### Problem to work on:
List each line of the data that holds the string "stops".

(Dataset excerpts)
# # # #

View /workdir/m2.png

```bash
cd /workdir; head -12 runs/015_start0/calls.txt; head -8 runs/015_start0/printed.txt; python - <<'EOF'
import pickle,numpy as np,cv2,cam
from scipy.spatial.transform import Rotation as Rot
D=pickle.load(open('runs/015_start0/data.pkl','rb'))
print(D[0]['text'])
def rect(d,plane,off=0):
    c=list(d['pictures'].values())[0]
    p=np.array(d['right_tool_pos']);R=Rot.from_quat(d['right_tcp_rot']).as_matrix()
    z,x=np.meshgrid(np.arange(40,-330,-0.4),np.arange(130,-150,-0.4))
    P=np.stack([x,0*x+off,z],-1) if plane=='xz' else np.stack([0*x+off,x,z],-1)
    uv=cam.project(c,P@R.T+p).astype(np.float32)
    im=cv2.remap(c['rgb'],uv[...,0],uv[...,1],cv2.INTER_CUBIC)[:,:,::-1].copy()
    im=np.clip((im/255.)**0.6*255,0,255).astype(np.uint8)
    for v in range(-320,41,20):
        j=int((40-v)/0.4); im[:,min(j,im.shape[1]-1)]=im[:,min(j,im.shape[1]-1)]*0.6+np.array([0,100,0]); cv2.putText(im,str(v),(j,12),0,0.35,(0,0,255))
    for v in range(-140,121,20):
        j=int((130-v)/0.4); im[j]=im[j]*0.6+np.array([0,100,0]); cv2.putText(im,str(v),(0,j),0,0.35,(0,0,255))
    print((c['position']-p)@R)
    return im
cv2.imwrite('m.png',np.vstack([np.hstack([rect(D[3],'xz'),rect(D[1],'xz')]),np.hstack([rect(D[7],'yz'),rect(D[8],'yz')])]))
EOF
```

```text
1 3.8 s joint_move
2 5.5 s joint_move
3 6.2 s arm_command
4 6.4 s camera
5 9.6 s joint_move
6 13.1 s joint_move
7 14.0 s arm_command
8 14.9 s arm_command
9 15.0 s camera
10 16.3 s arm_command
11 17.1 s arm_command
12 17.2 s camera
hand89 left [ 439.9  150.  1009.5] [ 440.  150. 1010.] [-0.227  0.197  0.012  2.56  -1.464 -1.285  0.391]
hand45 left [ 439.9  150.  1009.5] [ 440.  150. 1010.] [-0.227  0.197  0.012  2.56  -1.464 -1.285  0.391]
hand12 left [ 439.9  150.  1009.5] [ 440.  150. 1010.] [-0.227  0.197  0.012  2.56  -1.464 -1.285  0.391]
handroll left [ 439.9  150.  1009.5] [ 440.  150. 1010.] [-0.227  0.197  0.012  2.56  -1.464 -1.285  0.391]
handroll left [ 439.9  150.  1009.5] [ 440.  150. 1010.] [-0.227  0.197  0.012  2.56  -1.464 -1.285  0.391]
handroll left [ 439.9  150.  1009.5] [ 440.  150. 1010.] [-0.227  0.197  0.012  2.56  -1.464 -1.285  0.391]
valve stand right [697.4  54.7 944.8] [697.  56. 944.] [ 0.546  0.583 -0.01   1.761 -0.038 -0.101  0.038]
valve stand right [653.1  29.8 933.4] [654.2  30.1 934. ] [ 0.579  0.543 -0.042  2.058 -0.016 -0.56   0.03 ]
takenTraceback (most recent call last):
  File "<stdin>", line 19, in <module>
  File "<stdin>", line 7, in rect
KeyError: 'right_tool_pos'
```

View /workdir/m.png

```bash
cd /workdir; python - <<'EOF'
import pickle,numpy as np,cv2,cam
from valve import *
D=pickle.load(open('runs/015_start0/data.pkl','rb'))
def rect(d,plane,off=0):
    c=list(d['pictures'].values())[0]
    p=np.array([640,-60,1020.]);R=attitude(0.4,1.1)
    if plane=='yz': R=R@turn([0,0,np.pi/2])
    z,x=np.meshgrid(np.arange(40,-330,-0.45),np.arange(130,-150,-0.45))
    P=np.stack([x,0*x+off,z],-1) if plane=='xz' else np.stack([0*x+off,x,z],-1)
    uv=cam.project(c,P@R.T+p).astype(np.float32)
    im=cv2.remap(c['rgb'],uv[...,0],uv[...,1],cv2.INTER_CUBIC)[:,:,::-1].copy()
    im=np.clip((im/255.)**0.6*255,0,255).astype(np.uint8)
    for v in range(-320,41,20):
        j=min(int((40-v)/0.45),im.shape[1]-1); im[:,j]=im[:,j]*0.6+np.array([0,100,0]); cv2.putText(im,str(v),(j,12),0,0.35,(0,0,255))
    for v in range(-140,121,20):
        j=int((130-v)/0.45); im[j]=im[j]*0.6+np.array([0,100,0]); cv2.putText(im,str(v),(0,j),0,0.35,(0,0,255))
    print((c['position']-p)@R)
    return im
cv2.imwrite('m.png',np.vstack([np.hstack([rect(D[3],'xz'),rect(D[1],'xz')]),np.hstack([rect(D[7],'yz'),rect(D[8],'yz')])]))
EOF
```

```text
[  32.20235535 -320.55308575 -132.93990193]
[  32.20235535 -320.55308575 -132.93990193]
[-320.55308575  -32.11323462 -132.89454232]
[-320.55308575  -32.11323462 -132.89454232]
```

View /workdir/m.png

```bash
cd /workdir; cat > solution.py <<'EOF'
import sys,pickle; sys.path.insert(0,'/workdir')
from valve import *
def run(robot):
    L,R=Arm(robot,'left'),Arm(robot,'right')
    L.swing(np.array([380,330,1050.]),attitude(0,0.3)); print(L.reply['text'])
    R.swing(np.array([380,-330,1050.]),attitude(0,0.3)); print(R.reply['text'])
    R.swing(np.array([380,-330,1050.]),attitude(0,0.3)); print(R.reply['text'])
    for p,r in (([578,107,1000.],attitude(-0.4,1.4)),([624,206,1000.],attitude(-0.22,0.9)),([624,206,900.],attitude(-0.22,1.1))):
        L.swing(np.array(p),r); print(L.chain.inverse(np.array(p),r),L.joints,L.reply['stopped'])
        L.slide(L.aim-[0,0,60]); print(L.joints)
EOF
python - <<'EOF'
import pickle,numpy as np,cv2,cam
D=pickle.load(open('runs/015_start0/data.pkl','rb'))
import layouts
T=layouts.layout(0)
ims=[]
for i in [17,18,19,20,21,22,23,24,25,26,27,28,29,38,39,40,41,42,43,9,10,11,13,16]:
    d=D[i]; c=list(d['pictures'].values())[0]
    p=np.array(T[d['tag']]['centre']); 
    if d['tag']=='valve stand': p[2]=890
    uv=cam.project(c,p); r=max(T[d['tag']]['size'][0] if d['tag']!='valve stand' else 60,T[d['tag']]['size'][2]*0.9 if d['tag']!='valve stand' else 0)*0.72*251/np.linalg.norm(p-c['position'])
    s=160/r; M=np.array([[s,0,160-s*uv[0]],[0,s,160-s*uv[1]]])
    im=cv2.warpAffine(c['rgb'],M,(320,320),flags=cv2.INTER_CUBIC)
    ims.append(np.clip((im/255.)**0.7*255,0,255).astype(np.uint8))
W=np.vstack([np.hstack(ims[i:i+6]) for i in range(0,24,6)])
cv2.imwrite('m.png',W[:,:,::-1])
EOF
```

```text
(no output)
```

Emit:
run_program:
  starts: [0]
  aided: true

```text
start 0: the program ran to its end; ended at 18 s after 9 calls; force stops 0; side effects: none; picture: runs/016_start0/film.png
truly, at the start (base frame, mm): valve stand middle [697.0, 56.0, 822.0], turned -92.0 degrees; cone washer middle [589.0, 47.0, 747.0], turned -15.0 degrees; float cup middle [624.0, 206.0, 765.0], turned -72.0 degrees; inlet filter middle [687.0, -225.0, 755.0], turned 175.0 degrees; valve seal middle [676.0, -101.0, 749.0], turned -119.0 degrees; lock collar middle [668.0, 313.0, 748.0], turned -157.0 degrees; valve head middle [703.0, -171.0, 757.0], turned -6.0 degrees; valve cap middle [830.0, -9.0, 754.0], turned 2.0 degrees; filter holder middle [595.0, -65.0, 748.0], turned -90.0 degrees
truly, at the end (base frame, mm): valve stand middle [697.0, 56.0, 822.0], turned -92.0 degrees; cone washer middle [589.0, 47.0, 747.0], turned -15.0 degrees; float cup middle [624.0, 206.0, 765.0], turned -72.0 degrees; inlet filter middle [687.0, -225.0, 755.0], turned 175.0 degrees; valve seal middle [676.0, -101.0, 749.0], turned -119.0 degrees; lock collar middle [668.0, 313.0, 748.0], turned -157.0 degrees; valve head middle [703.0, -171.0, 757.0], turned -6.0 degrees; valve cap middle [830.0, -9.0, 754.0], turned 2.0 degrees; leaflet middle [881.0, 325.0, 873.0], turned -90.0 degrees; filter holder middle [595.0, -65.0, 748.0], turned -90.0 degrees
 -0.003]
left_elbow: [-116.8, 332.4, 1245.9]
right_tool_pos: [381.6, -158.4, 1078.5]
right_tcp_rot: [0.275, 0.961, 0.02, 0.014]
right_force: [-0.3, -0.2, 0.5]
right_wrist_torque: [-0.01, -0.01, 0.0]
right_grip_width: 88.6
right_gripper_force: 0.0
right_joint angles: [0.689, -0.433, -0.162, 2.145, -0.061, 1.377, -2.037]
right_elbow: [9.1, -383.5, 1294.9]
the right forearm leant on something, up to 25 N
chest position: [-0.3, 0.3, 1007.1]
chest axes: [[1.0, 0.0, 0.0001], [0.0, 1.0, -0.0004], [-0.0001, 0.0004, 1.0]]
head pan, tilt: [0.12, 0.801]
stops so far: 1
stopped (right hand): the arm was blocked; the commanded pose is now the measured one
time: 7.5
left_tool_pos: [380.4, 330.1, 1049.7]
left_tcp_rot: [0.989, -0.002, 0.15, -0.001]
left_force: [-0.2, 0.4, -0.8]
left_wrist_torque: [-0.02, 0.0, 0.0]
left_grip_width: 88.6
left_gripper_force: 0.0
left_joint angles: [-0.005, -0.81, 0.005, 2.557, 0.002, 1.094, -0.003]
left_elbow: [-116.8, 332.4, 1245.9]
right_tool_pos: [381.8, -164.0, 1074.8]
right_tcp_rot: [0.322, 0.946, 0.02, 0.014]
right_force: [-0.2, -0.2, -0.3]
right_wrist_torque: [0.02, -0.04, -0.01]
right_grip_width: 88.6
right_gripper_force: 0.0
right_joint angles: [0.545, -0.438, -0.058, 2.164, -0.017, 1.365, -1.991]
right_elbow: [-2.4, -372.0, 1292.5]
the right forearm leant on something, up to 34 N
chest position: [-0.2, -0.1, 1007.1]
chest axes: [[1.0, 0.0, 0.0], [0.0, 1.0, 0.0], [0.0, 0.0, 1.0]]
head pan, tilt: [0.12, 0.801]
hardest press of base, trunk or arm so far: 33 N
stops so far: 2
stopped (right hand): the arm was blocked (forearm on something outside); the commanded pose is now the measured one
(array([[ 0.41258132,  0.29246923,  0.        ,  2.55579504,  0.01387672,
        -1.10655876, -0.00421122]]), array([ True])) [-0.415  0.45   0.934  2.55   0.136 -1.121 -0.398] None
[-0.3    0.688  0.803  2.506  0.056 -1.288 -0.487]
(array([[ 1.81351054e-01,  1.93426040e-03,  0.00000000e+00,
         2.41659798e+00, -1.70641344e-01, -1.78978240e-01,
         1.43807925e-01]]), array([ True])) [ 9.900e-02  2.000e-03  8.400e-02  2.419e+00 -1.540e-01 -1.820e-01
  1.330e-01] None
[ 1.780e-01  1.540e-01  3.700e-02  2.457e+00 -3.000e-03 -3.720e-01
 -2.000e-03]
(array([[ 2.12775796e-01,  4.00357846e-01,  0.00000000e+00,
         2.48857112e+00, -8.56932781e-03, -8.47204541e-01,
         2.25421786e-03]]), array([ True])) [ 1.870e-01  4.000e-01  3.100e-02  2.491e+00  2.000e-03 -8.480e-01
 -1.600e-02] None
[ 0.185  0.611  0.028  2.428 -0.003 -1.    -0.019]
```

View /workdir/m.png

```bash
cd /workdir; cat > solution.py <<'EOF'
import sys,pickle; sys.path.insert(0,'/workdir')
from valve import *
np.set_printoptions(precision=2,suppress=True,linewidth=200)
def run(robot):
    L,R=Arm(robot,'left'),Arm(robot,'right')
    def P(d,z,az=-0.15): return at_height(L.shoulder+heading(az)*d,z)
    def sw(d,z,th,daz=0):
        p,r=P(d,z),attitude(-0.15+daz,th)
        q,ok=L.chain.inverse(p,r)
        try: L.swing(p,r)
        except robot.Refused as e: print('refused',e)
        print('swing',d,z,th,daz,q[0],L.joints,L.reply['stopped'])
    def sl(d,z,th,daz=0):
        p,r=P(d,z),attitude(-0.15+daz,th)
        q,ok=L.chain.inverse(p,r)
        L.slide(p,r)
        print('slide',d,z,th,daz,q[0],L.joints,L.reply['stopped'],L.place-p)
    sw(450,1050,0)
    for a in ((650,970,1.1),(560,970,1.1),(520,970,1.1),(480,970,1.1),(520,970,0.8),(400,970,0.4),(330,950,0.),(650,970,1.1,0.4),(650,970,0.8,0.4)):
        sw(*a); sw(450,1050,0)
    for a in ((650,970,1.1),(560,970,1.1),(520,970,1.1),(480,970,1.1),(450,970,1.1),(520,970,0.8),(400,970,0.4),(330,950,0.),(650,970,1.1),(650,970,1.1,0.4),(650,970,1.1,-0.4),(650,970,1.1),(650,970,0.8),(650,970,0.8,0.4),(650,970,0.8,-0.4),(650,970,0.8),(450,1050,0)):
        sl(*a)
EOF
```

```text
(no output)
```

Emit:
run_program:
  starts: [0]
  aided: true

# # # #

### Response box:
start 0: the program ran to its end; ended at 18 s after 9 calls; force stops 0; side effects: none; picture: runs/016_start0/film.png
stops so far: 1
stops so far: 2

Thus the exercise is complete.